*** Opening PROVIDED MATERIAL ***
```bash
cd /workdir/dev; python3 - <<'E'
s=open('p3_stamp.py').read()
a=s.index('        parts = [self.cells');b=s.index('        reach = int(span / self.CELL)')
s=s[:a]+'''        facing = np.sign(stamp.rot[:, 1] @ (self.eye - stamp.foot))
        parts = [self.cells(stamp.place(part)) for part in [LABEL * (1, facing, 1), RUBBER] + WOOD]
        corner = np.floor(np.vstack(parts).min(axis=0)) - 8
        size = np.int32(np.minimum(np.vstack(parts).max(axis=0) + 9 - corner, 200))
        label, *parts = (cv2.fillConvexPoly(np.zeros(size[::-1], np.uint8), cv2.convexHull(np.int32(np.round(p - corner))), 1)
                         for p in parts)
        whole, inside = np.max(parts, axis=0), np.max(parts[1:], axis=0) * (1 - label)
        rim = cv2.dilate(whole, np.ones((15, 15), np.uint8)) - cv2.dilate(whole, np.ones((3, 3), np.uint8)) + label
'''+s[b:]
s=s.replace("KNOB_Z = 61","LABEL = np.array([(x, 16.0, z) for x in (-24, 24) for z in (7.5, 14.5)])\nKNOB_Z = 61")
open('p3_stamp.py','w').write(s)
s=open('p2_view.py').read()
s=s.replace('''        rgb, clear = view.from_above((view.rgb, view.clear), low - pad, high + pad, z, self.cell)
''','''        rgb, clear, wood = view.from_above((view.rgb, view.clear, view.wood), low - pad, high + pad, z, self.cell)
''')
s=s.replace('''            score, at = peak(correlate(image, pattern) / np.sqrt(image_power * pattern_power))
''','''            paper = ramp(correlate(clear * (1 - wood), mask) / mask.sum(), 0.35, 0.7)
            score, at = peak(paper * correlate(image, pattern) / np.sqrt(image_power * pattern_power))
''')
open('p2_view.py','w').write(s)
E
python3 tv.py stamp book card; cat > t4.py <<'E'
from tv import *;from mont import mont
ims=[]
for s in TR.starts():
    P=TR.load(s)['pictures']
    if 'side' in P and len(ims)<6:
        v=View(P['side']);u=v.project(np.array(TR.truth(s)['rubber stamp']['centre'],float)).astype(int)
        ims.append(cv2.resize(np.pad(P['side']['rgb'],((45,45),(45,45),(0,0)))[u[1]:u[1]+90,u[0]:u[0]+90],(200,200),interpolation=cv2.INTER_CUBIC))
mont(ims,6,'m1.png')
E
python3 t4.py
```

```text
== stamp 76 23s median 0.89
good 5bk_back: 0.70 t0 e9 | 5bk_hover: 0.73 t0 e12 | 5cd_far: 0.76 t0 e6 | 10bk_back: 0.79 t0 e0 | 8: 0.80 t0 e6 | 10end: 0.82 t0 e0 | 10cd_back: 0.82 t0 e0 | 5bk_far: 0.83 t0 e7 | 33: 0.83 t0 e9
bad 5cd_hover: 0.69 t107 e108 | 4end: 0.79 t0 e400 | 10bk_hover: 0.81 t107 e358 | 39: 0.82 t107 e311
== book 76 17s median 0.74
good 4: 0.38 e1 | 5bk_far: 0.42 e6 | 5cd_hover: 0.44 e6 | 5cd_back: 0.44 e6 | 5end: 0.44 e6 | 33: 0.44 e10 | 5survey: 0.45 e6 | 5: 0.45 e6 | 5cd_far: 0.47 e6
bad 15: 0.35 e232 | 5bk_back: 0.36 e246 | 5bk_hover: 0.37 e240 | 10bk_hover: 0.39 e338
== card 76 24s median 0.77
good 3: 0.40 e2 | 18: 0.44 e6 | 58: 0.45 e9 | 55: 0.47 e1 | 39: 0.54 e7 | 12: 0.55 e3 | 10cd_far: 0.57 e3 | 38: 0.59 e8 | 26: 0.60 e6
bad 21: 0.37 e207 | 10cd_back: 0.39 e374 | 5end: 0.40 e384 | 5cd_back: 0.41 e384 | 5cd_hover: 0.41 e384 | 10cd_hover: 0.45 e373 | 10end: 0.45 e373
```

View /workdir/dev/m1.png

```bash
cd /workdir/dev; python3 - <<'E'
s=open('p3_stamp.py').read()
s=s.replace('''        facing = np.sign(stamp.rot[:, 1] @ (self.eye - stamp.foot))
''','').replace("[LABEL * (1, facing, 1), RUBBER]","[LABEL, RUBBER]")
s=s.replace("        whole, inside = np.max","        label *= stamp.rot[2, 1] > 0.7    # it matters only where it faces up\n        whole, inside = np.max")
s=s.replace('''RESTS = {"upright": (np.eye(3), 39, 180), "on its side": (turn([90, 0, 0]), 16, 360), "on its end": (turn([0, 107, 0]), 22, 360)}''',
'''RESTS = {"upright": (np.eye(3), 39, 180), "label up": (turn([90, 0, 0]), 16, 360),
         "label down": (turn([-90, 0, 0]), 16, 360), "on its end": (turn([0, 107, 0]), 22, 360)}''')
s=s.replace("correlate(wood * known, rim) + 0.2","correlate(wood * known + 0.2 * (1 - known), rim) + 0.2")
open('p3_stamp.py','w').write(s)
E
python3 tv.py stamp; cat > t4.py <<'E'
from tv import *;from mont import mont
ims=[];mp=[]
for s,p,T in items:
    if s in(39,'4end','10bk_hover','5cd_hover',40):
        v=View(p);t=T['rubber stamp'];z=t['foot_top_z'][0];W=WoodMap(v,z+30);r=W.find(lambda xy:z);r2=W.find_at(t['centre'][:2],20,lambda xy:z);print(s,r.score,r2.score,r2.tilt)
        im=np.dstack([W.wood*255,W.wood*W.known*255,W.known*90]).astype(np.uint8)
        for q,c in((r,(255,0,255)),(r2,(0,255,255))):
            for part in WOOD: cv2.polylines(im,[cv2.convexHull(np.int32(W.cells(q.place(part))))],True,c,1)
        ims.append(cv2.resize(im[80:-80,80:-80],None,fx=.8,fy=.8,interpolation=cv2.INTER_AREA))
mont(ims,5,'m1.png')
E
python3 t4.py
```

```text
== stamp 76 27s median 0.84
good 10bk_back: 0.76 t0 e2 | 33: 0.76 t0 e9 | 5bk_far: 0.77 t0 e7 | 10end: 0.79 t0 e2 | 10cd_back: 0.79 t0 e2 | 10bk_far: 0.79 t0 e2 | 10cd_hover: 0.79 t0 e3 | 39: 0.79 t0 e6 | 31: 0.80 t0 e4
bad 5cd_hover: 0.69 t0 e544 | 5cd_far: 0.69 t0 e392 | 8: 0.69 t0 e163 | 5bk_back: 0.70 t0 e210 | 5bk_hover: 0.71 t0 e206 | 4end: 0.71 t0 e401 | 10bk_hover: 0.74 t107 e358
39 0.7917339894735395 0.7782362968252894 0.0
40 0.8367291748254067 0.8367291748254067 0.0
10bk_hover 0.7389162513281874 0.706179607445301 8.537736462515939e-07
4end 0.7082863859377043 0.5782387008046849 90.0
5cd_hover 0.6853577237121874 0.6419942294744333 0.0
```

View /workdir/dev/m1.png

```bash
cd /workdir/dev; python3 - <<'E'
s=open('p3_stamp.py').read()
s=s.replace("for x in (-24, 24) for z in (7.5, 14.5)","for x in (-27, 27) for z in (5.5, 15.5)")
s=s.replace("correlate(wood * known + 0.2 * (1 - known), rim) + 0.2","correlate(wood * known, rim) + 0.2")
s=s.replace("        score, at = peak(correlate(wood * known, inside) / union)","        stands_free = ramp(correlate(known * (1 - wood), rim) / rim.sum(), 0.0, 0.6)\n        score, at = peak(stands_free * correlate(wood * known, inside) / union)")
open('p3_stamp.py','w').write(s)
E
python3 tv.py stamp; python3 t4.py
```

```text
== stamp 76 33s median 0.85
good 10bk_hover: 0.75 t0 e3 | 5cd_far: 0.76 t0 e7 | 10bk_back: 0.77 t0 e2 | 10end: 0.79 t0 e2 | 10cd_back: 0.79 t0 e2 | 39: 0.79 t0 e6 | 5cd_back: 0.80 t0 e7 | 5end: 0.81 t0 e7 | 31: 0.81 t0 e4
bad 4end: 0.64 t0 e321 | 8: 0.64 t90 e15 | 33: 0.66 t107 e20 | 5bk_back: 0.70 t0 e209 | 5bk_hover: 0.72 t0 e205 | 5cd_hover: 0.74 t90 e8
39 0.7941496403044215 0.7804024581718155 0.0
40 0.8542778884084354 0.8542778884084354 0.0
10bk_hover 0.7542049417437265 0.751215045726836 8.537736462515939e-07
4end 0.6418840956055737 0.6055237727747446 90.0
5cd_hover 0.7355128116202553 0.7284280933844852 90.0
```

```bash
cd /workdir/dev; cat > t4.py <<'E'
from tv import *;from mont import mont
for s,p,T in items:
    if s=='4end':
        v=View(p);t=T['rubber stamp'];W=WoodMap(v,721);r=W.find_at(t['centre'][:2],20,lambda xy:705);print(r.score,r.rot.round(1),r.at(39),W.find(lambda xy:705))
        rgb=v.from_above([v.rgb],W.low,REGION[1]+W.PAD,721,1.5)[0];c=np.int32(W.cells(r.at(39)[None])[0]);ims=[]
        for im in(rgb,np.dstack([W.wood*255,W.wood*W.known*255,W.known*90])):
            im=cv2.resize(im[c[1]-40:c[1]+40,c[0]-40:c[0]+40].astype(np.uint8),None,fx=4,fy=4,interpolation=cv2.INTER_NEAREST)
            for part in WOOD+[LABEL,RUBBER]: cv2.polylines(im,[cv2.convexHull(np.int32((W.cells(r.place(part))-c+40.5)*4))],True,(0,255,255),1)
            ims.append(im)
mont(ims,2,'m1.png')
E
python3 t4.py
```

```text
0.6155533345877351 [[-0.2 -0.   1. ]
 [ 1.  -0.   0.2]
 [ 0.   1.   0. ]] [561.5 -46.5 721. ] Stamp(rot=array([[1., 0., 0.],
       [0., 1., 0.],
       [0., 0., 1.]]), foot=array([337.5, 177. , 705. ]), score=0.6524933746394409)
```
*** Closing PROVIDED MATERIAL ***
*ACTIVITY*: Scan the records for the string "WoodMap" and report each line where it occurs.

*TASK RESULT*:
        v=View(p);t=T['rubber stamp'];z=t['foot_top_z'][0];W=WoodMap(v,z+30);r=W.find(lambda xy:z);r2=W.find_at(t['centre'][:2],20,lambda xy:z);print(s,r.score,r2.score,r2.tilt)
        v=View(p);t=T['rubber stamp'];W=WoodMap(v,721);r=W.find_at(t['centre'][:2],20,lambda xy:705);print(r.score,r.rot.round(1),r.at(39),W.find(lambda xy:705))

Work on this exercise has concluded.